小川さんの作品は読んだことないんですけど、「食堂かたつむり」の作者さんってことは知ってて、そこらへんの全体的なイメージで…なんですけどねw。
前半はまあ、確かにそんな感じ。
でも終盤にかけて、個人的にはちょっと印象が変わりました。


<あらすじ>
『ツバキ文具店』は、小川糸さんによる小説で、鎌倉の古い文房具店を舞台に、手紙の代書を生業とする主人公・雨宮鳩子(通称ポッポちゃん)の物語です。 

幼少期から厳格な祖母のもとで育った鳩子は、反発心から家を飛び出し、長らく故郷を離れていました。しかし、祖母の死をきっかけに鎌倉へ戻り、文具店と代書屋を継ぐことを決意します。

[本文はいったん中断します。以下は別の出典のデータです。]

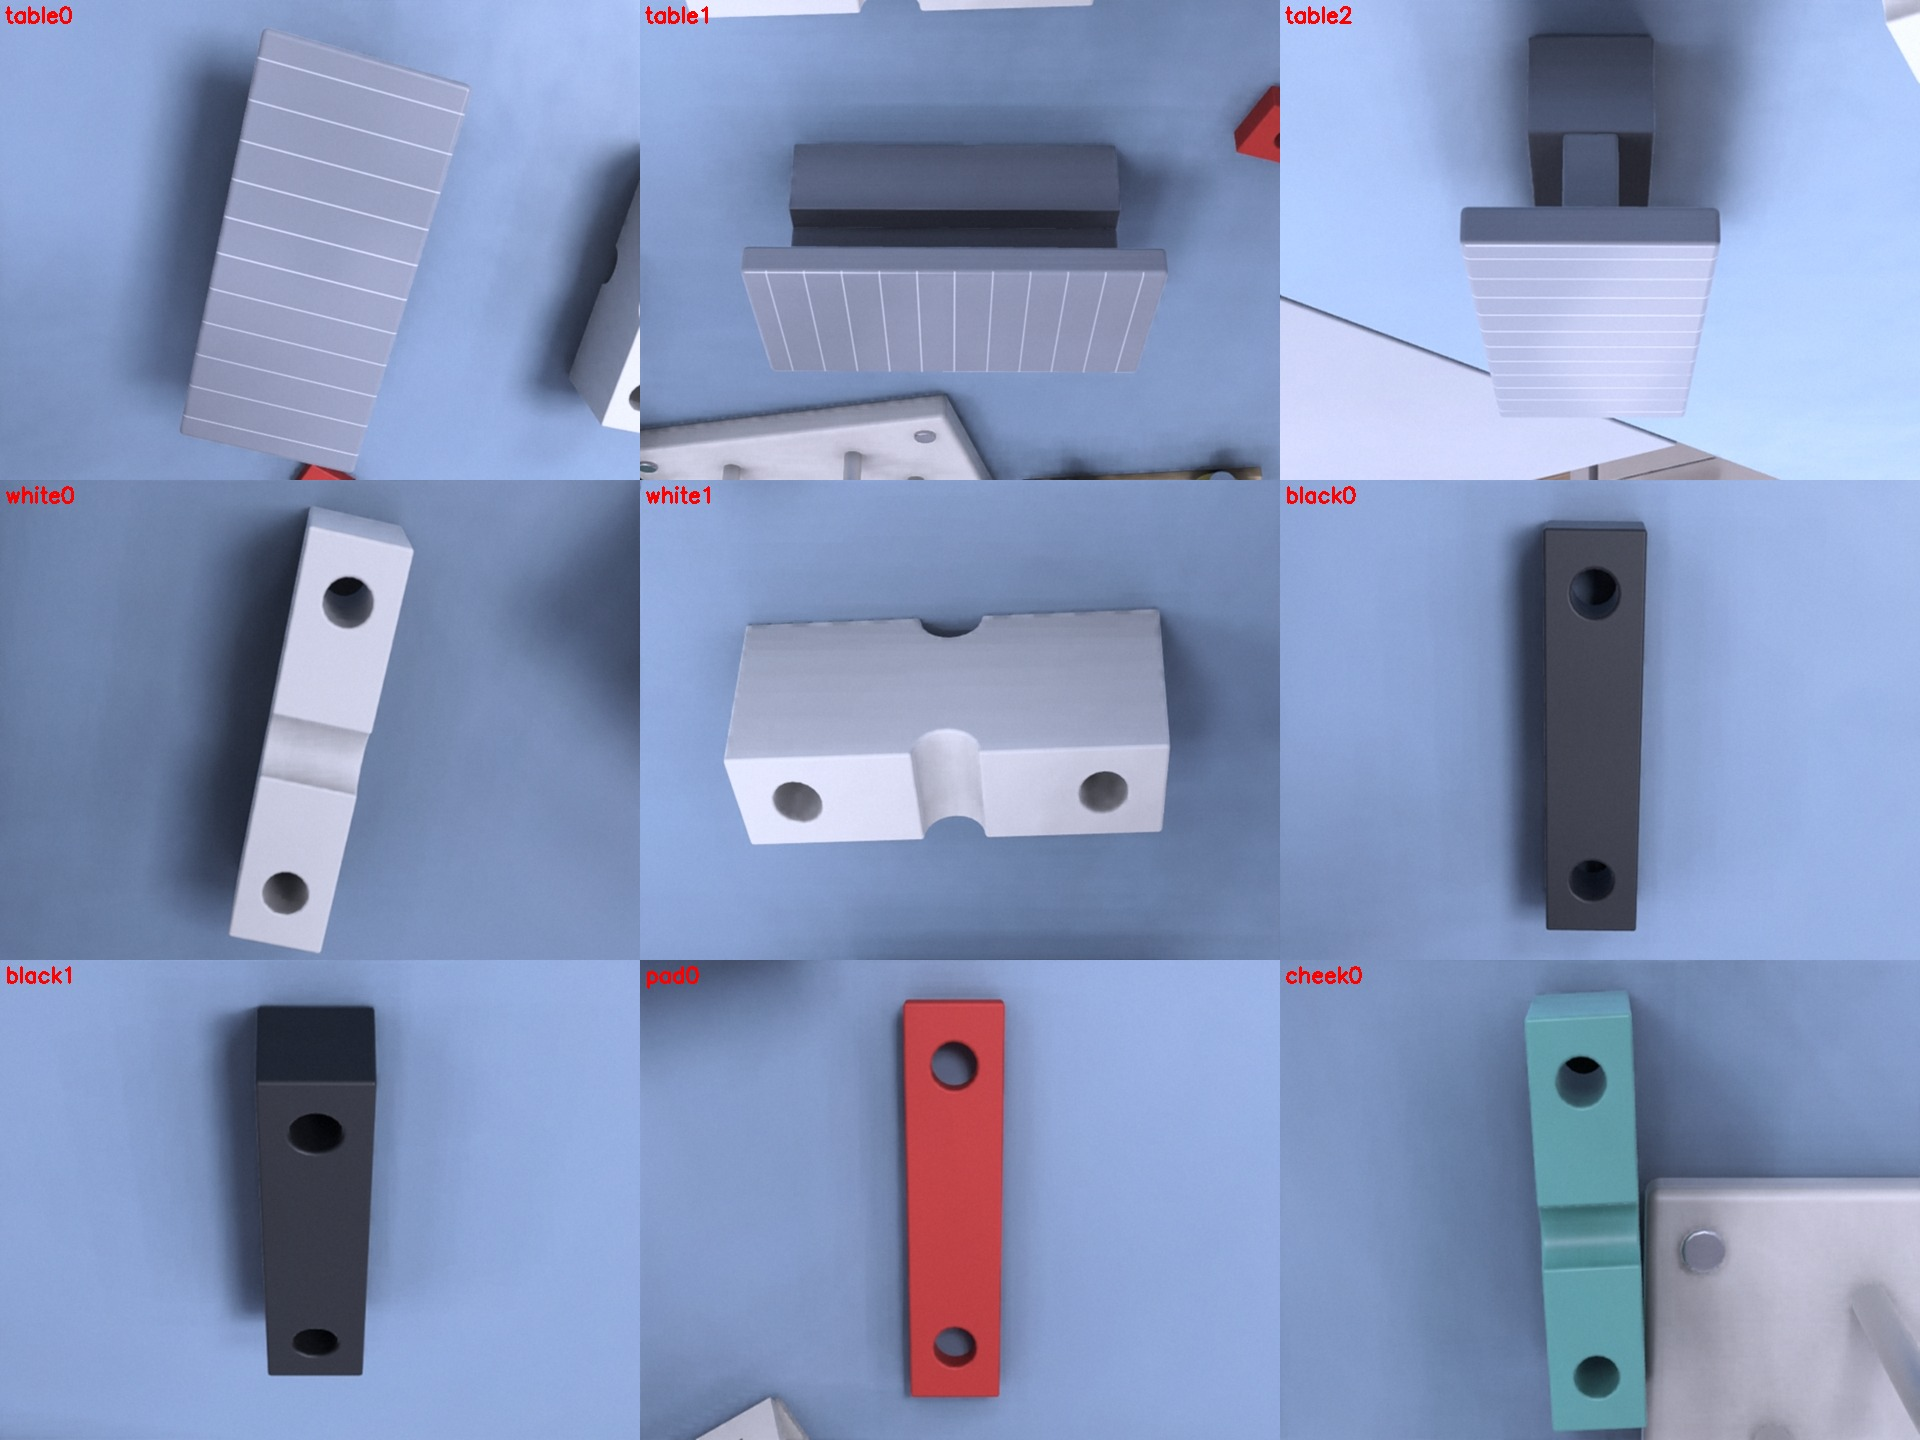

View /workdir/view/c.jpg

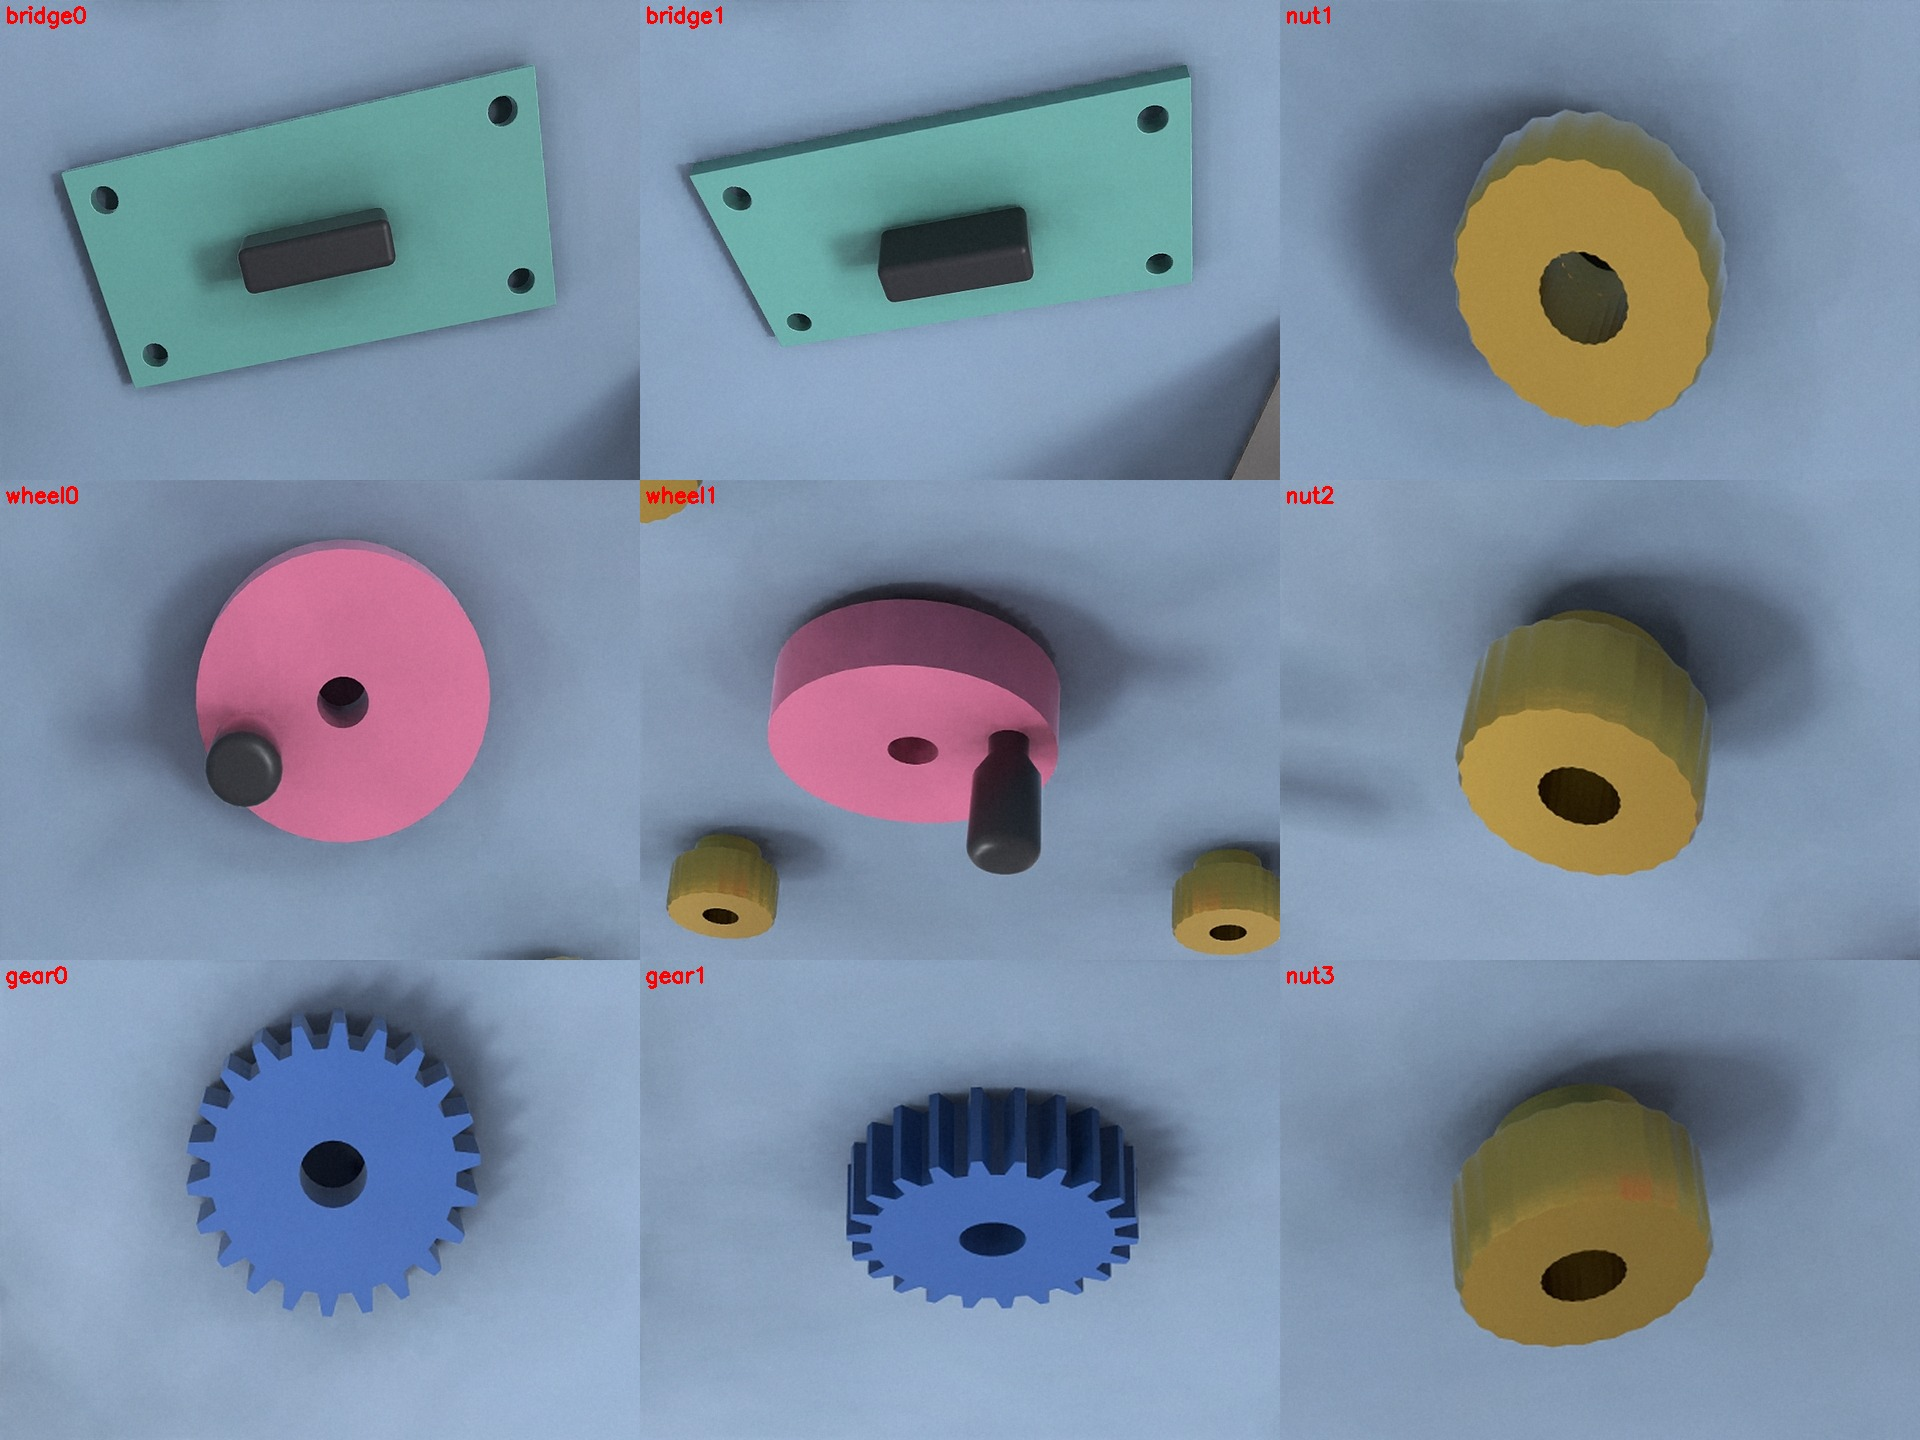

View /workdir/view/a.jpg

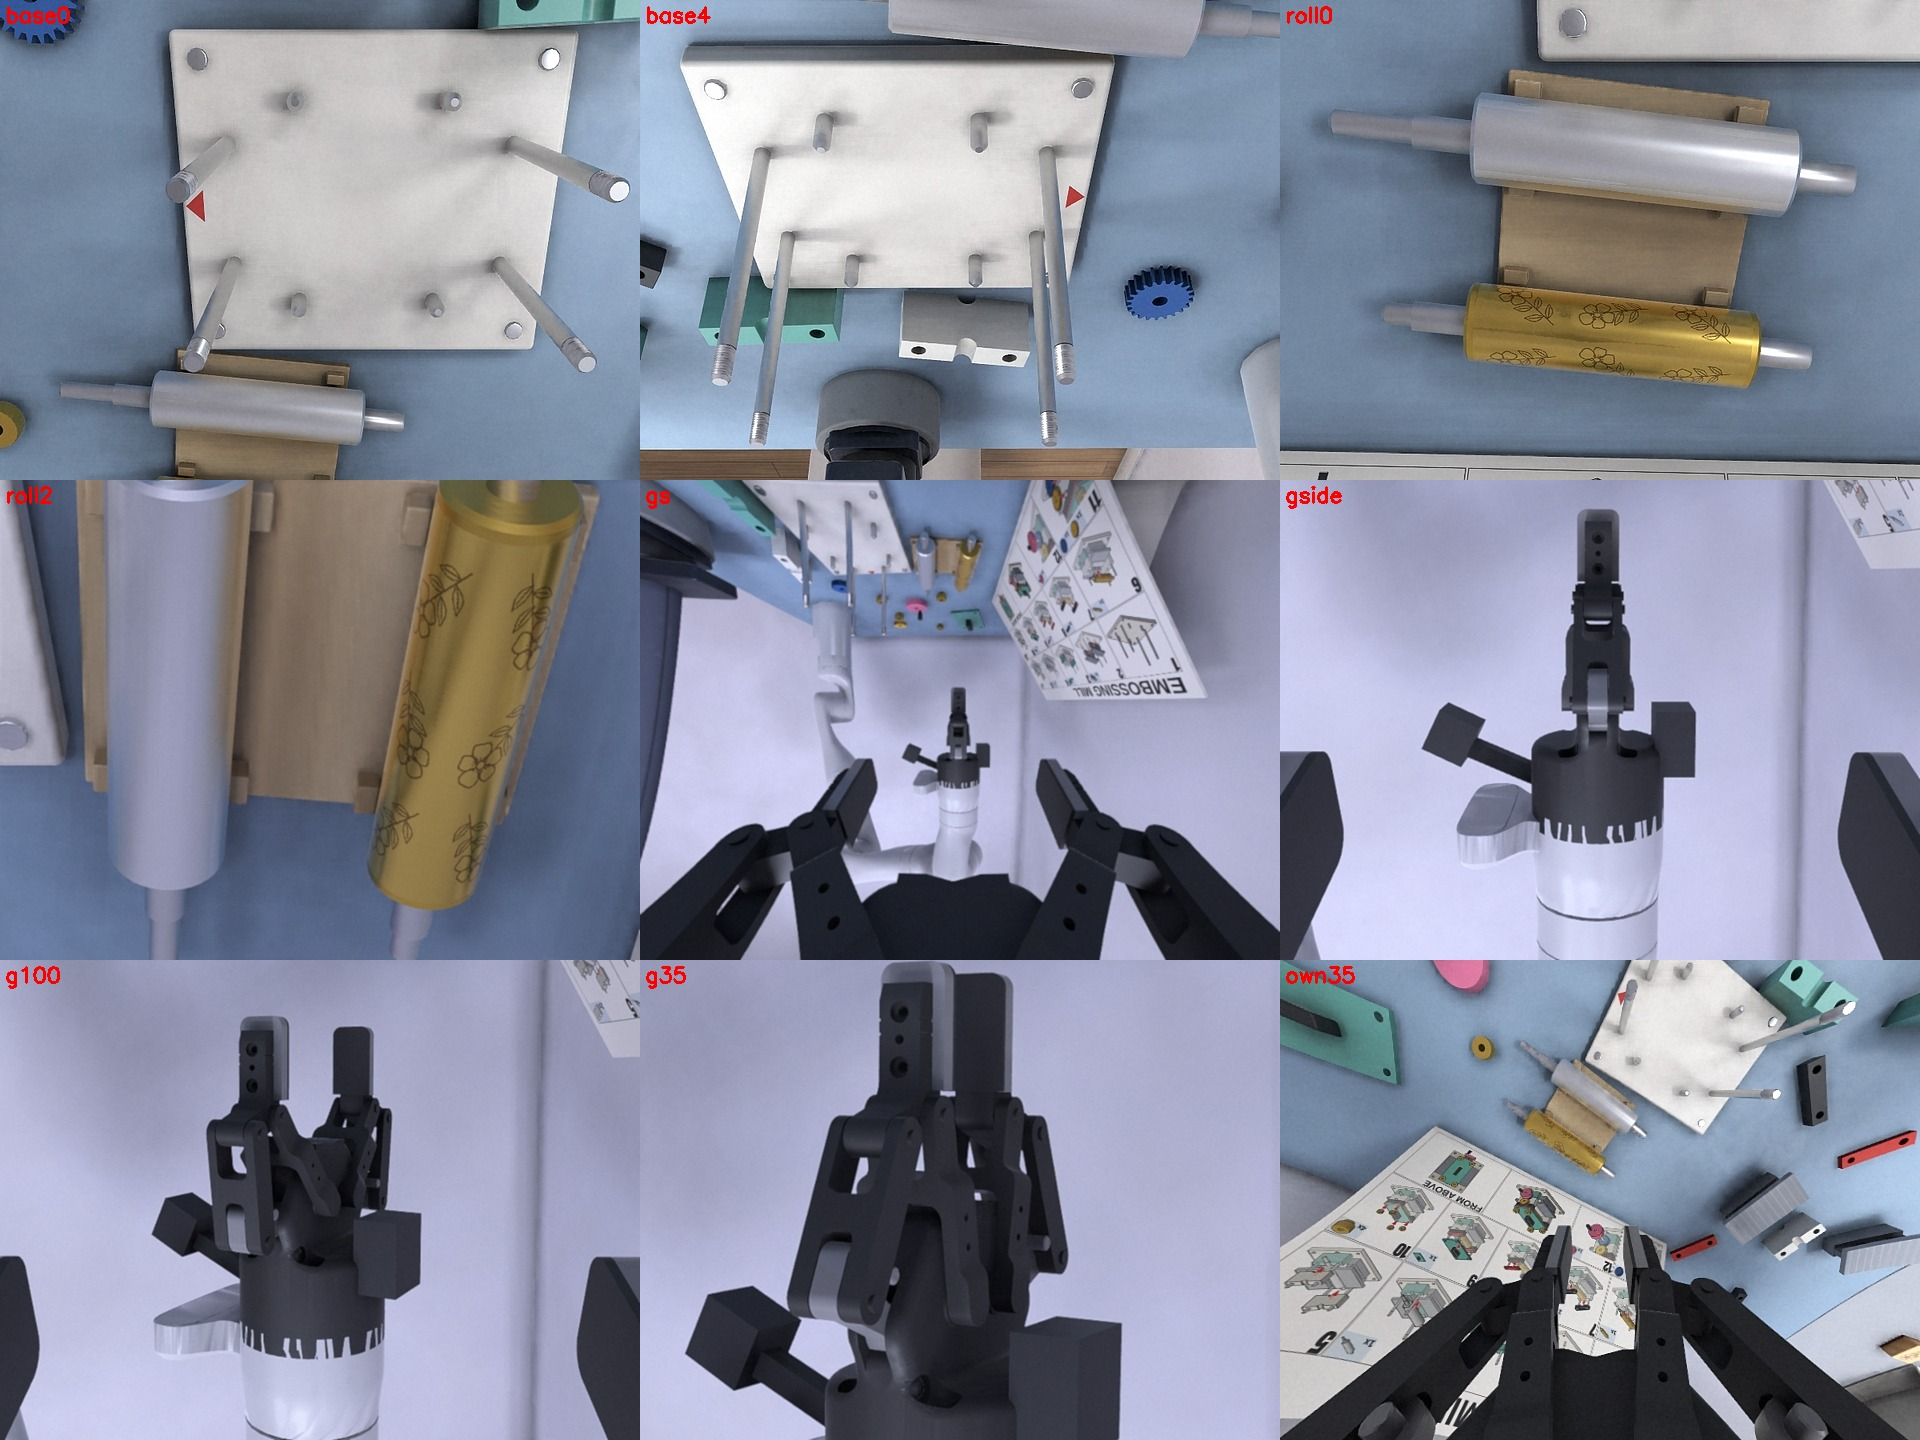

文具店を営みながら、鳩子のもとにはさまざまな依頼が舞い込みます。友人への絶縁状、借金のお断り、天国からの手紙など、多岐にわたる手紙の代書を通じて、依頼者の心に寄り添い、その想いを丁寧に言葉にしていきます。 

物語を通じて、鳩子は人々との交流を深め、自身の過去や祖母との関係にも向き合いながら成長していきます。鎌倉の美しい風景や、手紙を通じて紡がれる人間関係が温かく描かれた作品です。
(ChatGPTサーチ)


鎌倉を舞台にして、祖母がやっていた店と仕事を引き継ぎ、細々ながらも手仕事をしつつ、ご近所や周りの人たちとの人間関係を温かく深めていく…
まあ、そんな感じで、正直、
「けっ!また鎌倉かよ」
って感じもw。
(これは「また京都かよ」にも通じるんですけど)


小さいとは言っても鎌倉に不動産持ってて、生活していけるだけのビジネスやってるなんて、それだけで勝ち組やん。


まあねぇ。
そう言う向きもないではないですかねぇ。
すごく丁寧な暮らしをしているし。(ただし金銭的に贅沢をしてるわけではない)
少し前にこういう趣きの作品が受けてたのは知ってるんですけど、今現在どうなのかは、ちょっとわかりません。
今じゃ「団地のふたり」になるのかなぁ。
よう知らんけど。


ただこの作品、終盤になってちょっと物語が変調します。
鳩子を育て、鍛えた祖母である「先代」。
彼女が抱えていた<秘密>が突然明かされ、鳩子の足元が揺らぐような事実が飛び出してくるのです。
ヤスデのドラマだと、
「ジャジャーン!」
みたいなBGMが流れそうなとこなんですけど、本書の筆致は抑えられたまま。
…なんだけど、端々から鳩子の心情の揺らぎのようなものが垣間見えるようになります。
読みどころはここかなぁ。
連作短編みたいなところがあって、求められた代書仕事の成り行きなんかをのんびり聴かせてもらってたんですけど、終盤は割と一気に聴いてしまいました。
決して心温まる関係でなかった祖母と孫。
でもそれが改めて紡ぎ直される過程が描かれます。
上手い作者さんですね。
読後感もすごくいいし。


この作品、書籍だと書かれた手紙は手書きのものが載ってたようです。
一方、オーディオブックの方は、数年前にドラマ化された時にヒロインを演じられたらしい多部未華子さんがナレーターをされています。
なかなか良い雰囲気です。
続編も発表されていて、そちらも引き続きオーディオブックになるようですので、シリーズはそっちで追いかけることにしようかな。
手書きの手紙も魅力ではあるんですけど。